A Sofia, Alessandro I teme di perdere una battaglia decisiva e sta preparando un piano per l'evacuazione della capitale, ma ordina di rafforzare il fianco sinistro a Slivnitsa.

Il 6 novembre inizia la battaglia lungo l'intera linea del fronte. I reggimenti Pleven e Bdinsky contrattaccarono, raggiungendo le trincee serbe.

Sul fianco sinistro, la situazione è peggiore, le divisioni Sumadi e Moravia avanzano da sud e sud-ovest. 1950 persone sono state inviate contro la parte posteriore della divisione morava, il cui quartier generale si trova nella città di Breznik e che sta avanzando su Gurgulat.al comando del capitano Stefan Kisov. Indipendentemente dal fatto che questo distaccamento venga sconfitto a Breznik, ritarda il movimento di questa divisione a Slivnitsa, dove si sta svolgendo una battaglia generale, e costringe i serbi a separare 2 battaglioni per la copertura da sud.

Il comando bulgaro sta lanciando un'offensiva proprio all'estremità del fianco destro, a seguito della quale vengono liberati Tuden, Komshtitsa e Smolcha.

Il 7 novembre, dopo nuovi rifornimenti da entrambe le parti, i serbi sono arrivati a 40.000 e i bulgari a 32.000.

Al mattino presto, il distaccamento del capitano Hristo Popov partì per il villaggio. Gurgulat, dove in una battaglia impari sconfiggono con piccole forze il 3° battaglione serbo, la 1° batteria e il 1° squadrone, mettendoli in fuga.
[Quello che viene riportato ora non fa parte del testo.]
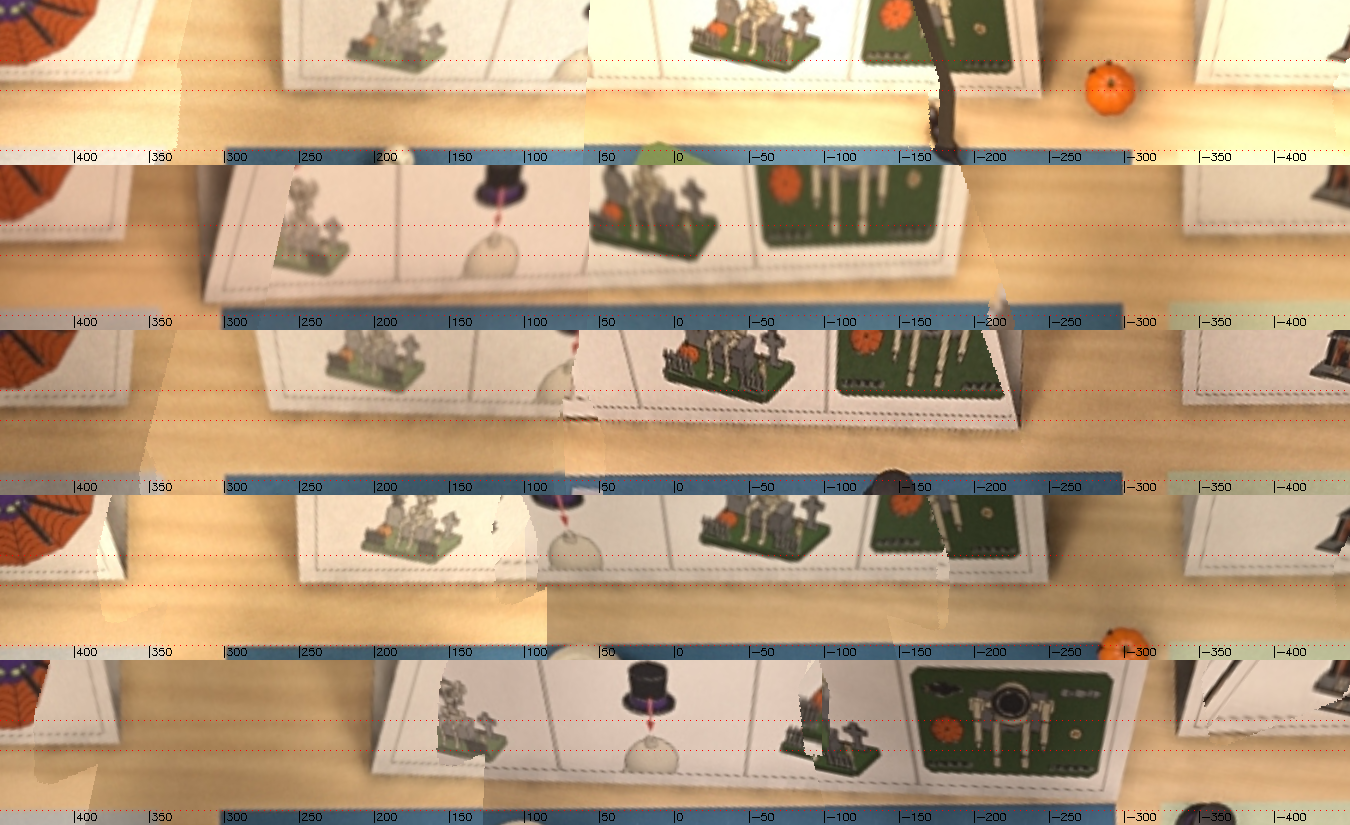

In questo momento, i serbi sul fianco settentrionale stanno recuperando parti delle posizioni perdute. I bulgari contrattaccano. Il comandante del reggimento Bda ordina un attacco alla baionetta e lui stesso guida i combattenti, morendo in battaglia. Successivamente, il reggimento Bda fu rinforzato da squadre di Pleven e da una batteria. Dopo lo scoppio di una feroce lotta, i serbi non possono resistere all'assalto e si danno alla fuga dal panico.

Il distaccamento del capitano Costa Panica sconfigge le truppe serbe al villaggio. Murmur e S. Komshtitsa e fa parte della Serbia. Così finisce la battaglia di Slivnitsa.